If anyone thinks that would just apply to ad buys, I’d refer him to the case of Michael Quinn Sullivan, a Texas liberty advocate being persecuted by a state commission over a scorecard that he publishes measuring state legislators by a “fiscal responsibility index” of their votes. The commissioners—stooges, mostly, for Sullivan’s RINO antagonists running the Legislature—say Sullivan failed to register as a lobbyist, because the scorecard is meant to “influence” legislators, and somebody must be paying his salary. The formula is the same: influence plus expenditure equals lobbying or campaign spending or what have you. If you’re as effective as Sullivan’s been in criticizing the powers that be, you can expect the machinery of state to shut you down under any regime that lets politicians control speech.
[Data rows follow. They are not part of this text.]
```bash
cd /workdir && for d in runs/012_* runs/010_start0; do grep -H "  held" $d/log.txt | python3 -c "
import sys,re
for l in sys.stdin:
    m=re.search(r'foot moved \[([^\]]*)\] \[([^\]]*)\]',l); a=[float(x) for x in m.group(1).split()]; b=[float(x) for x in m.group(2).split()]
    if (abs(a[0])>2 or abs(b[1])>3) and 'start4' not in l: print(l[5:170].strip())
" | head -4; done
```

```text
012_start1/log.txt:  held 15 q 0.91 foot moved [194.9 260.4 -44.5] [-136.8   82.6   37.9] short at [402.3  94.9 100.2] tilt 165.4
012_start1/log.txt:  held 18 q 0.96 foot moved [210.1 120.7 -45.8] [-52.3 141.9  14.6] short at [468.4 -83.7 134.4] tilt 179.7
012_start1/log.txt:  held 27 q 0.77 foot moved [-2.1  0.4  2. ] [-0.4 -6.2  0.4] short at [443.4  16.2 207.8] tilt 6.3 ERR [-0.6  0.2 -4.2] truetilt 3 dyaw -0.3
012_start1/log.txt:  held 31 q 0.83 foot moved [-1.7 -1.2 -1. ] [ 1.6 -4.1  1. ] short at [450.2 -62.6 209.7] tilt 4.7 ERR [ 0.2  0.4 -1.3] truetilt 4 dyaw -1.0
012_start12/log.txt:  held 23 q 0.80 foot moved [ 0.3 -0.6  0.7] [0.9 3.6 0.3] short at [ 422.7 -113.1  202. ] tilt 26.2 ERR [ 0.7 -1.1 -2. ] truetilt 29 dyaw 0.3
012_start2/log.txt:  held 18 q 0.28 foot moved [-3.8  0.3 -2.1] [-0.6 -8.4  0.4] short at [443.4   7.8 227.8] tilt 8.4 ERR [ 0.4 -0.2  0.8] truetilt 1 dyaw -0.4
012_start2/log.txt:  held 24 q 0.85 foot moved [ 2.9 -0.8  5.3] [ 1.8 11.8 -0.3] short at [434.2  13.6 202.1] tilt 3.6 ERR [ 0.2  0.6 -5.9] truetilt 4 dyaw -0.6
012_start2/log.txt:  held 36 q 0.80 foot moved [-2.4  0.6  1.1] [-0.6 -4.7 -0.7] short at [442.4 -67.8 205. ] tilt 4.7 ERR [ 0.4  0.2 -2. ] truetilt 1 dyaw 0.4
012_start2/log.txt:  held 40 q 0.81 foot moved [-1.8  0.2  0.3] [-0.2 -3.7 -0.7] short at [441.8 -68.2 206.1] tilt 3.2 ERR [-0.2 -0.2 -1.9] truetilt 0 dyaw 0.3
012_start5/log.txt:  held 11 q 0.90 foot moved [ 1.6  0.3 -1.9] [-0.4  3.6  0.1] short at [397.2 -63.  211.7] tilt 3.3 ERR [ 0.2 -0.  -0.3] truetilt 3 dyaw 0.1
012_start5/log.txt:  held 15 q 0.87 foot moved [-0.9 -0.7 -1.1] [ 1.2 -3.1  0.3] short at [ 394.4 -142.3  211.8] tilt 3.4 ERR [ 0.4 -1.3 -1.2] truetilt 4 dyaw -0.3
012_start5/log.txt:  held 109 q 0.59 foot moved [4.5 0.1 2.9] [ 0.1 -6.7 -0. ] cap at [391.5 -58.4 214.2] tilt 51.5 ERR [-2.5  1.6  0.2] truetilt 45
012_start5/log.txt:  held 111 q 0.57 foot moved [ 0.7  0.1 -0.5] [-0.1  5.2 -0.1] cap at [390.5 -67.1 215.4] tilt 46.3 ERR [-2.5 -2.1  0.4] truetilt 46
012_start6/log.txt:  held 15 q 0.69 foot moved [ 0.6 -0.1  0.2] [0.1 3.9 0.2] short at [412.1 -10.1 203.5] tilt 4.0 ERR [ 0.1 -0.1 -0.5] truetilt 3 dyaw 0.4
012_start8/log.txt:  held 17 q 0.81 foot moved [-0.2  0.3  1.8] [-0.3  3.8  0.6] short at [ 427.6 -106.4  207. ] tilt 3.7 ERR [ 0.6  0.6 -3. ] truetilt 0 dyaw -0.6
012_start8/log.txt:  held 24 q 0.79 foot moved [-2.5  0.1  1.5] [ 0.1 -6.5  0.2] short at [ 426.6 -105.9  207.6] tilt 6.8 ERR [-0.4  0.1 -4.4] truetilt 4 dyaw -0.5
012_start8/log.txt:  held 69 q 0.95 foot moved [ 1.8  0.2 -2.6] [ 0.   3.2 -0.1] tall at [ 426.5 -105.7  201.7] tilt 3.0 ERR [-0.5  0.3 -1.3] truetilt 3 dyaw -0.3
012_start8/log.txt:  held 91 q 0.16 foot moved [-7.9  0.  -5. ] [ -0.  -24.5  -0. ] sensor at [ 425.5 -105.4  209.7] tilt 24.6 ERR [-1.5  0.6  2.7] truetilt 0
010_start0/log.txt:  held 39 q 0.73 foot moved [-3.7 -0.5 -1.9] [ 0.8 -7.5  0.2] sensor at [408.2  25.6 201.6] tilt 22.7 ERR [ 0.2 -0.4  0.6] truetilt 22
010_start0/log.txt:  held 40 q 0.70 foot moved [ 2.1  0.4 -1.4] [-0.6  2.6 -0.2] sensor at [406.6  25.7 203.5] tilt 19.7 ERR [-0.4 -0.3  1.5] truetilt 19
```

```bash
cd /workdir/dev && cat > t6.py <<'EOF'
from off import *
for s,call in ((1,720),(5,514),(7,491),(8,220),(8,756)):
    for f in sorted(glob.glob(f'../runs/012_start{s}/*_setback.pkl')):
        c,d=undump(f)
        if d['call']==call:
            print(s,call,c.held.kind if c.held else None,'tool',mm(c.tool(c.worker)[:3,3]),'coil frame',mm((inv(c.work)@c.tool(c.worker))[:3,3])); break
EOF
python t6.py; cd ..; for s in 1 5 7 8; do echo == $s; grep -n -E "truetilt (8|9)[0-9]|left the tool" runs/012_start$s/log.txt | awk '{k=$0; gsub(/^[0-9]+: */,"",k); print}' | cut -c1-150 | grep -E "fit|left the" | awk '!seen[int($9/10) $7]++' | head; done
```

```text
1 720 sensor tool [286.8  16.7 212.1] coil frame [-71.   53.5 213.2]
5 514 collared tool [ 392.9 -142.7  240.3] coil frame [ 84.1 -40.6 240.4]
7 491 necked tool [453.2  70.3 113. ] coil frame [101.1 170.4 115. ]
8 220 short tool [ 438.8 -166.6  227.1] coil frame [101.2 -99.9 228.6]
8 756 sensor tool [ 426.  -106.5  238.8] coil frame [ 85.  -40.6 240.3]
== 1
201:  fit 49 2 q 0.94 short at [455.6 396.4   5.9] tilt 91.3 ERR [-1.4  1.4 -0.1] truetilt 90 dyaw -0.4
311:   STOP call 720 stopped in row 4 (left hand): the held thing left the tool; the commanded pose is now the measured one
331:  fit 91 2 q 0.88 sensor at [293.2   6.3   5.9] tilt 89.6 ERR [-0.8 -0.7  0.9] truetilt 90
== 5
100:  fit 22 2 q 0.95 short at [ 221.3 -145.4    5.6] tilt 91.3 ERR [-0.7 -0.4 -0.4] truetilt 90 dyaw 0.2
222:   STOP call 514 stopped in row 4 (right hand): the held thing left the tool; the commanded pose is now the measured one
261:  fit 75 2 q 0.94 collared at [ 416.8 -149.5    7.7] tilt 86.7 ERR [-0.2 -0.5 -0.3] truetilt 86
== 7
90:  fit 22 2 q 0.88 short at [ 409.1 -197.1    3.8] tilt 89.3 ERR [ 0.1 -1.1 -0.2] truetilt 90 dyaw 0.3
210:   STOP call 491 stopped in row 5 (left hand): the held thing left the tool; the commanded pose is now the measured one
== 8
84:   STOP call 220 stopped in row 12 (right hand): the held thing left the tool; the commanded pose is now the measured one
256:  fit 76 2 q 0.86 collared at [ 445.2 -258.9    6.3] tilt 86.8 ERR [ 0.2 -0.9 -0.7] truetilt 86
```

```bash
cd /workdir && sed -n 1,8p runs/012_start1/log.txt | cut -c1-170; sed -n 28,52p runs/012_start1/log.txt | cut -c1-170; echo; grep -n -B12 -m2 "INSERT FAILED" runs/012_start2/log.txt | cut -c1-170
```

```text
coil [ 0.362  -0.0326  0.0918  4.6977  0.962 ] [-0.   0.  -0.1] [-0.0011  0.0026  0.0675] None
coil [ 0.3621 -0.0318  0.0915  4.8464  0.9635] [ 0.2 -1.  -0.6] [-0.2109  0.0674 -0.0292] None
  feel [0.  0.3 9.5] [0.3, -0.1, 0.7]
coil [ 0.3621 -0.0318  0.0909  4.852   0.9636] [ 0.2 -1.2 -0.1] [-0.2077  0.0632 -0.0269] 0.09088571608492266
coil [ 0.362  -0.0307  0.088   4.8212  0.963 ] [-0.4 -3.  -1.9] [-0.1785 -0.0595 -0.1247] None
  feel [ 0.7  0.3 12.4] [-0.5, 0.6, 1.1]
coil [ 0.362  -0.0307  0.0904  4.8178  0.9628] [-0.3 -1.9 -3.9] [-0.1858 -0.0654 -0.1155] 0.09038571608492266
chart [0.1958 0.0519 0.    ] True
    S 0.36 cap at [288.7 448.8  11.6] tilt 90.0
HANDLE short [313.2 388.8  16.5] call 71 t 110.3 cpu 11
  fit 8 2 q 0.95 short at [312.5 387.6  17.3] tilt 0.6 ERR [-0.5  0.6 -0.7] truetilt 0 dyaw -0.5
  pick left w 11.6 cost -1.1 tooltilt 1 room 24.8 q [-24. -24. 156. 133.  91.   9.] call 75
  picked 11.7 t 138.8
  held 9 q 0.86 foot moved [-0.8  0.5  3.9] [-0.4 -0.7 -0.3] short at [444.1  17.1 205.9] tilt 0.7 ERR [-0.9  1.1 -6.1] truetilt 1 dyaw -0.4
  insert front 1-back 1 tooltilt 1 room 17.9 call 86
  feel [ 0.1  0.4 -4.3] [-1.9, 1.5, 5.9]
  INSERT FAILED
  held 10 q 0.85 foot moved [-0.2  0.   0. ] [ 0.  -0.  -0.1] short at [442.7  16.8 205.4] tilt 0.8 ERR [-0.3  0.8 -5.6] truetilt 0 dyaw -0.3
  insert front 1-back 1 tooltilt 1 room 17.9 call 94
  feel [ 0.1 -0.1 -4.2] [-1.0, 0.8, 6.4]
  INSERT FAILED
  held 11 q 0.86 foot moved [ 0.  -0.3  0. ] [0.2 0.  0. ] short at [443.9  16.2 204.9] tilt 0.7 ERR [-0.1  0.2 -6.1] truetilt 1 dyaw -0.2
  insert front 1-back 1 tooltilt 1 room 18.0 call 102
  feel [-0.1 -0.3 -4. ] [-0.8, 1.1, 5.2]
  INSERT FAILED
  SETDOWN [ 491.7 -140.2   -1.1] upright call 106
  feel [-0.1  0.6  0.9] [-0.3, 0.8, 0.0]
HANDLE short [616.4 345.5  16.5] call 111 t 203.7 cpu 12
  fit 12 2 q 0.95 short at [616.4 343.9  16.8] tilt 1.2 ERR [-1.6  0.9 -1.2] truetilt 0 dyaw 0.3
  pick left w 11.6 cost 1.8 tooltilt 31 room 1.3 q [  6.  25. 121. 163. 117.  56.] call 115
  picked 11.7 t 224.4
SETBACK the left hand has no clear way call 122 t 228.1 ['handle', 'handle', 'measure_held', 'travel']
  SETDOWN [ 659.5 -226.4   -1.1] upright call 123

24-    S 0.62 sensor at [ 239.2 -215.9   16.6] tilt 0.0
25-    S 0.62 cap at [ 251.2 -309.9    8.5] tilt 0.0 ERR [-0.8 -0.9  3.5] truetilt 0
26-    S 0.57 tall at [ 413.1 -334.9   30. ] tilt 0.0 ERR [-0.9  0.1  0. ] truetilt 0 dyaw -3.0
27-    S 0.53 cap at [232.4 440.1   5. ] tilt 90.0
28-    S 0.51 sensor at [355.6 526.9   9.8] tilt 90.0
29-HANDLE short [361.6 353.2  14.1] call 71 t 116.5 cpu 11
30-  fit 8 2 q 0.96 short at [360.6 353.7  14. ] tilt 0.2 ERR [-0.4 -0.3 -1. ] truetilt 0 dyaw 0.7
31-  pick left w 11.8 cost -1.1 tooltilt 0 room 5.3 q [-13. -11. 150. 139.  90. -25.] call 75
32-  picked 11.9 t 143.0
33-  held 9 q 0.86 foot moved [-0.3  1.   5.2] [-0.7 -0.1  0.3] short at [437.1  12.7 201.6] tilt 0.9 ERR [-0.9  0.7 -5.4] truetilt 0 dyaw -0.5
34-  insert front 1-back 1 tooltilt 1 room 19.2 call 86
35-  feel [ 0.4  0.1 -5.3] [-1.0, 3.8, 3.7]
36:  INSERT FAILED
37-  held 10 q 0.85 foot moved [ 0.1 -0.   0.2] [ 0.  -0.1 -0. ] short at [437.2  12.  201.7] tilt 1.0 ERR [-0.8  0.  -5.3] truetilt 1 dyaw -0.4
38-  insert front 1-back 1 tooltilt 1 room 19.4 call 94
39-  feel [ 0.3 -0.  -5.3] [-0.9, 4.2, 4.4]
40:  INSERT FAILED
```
The left continually mocks the notion that there’s an important connection between speech and money. They know, of course, that speaking to a mass audience usually requires some form of organization (or, horrors, incorporation) and that it always requires money, and in ignoring that fact, they’re dishonest. But there’s an even more important connection that they genuinely don’t get: nobody’s going to try a frontal, content-based assault on your speech rights. It’s much simpler to regulate expenditure. This way, if somebody pays you (and isn’t that all of us?), then you have no fundamental right to speech. How could it be otherwise? If you are arguing or marching or blogging, even on your own time, how is the government to know you aren’t acting on your company’s behalf, or on behalf of one of its partners? How can it allow you to influence an election when the money in your pocket once belonged to a corporation somewhere? I’m not speculating; Democrat Twitter is filled with people convinced that every conservative is secretly a minion of the Koch brothers.

This failed Constitutional amendment ought to be a moment of truth for the left. If they’ll stop chortling about corporations not being people long enough to consider what just happened, they’ll see something like the Soviet invasion of Hungary in 1956. When the party leadership moves to crush dissent and secure its own power at any cost, serious leftists disassociate themselves from the party. But few on the left will see it that way. They don’t give any thought to the rightful limits of government power, as perfectly exemplified by Elena Kagan’s famously bumbling response to the question of whether Congress could require Americans to eat their fruits and vegetables. And they’re simply oblivious to the dangers of unchecked government power. Here are just a few of the abuses this sort of law would permit, according to the American Civil Liberties Union:

  • “Congress would be allowed to restrict the publication of Secretary Hillary Clinton’s forthcoming memoir ‘Hard Choices’ were she to run for office;
  • “Congress could criminalize a blog on the Huffington Post by Gene Karpinski, president of the League of Conservation Voters, that accuses Sen. Marco Rubio (R-FL) of being a ‘climate change denier’;
  • “A state election agency, run by a corrupt patronage appointee, could use state law to limit speech by anti-corruption groups supporting reform;
  • “A local sheriff running for reelection and facing vociferous public criticism for draconian immigration policies and prisoner abuse could use state campaign finance laws to harass and prosecute his own detractors;
  • “A district attorney running for reelection could selectively prosecute political opponents using state campaign finance restrictions…”

“Such examples are not only plausible, they are endless,” the ACLU writes. And they’re not even hypothetical. From the John Doe investigations in Wisconsin, to the harassment of Sullivan in Texas, to Ohio’s just struck-down law letting the government ban “false” political advertisements, to the Internal Revenue Service’s harassment of tea party groups and revocation of tax exempt status for organizations that commit journalism, there are already plenty of functionaries trying to use the government to muzzle conservatives.

Just think what they’d do if that was legal.